United States Court of Appeals, Eighth Circuit

July 20, 2017

United States of America Plaintiff- Appellee
v.
Johnny Madison Defendant-Appellant

          Submitted: May 8, 2017

         Appeal from United States District Court for the Northern District of Iowa - Sioux City

          Before RILEY, BEAM, and SHEPHERD, Circuit Judges.

          RILEY, Circuit Judge.

         The district court[1] sentenced Johnny Madison to 140 months in prison after Madison pled guilty to two counts related to methamphetamine distribution. See 21 U.S.C. §§ 841(a)(1), (b)(1)(B)(viii), 846. Madison appeals his sentence and contends the district court erred in three ways by: (1) overstating the amount and purity level of methamphetamine attributed to him; (2) crediting testimony suggesting he possessed a firearm; and (3) imposing a substantively unreasonable sentence. We affirm. See 28 U.S.C. § 1291 (appellate jurisdiction).

         I. BACKGROUND

         Madison entered into a conspiracy to distribute methamphetamine at some point in 2014 or early 2015. Law enforcement became aware of this fact in March 2015, when a confidential source reported Madison was dealing methamphetamine out of his house in Sioux City, Iowa. Officers then executed a controlled buy from Madison on July 1, when the confidential source paid $1, 200 for 24.5 grams of methamphetamine that was later tested and shown to be 99.1% pure. The confidential source contacted Madison again about two weeks later, this time looking to buy two ounces (about 56.7 grams) of methamphetamine. Madison agreed to the sale, but said he needed another day to acquire the full amount. The deal never took place, however, and the investigation continued.

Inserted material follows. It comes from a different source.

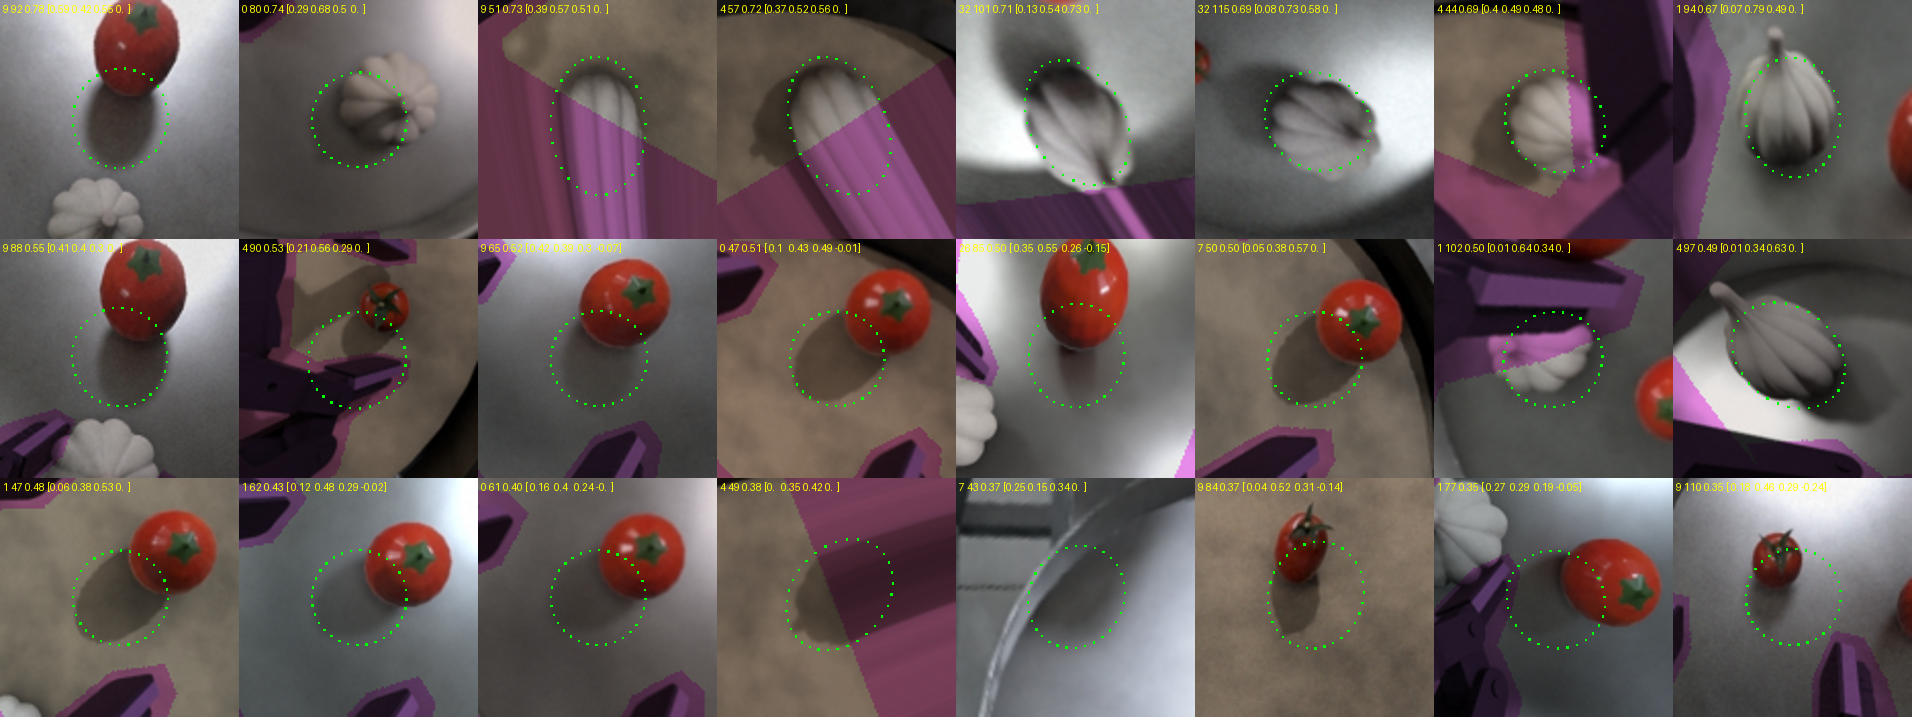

         Officers arrested Madison on state drug charges in late July. Madison's wife (now ex-wife), Kelli, spoke with officers on July 29, and named Josh Navrkal and Daniel Suhr as two of Madison's suppliers. Madison agreed to a proffer interview in early September. The interview was not recorded and the parties disagree about what Madison said.[2] There is no question Madison admitted to purchasing a total of 141.75 grams of methamphetamine from Navrkal, and 56.7 grams from another supplier, Seid Tilahun. According to the police, Madison also admitted to purchasing a quarter pound of methamphetamine from Suhr on three separate occasions-340.2 grams in all. Madison denies saying any such thing. Suhr, who was also questioned by the police at one point, said he only sold Madison about 42.5 grams of methamphetamine, an estimate Madison "agrees with." There is no indication Madison said in the interview how pure any of this methamphetamine was, and these specific quantities were never seized or tested for purity.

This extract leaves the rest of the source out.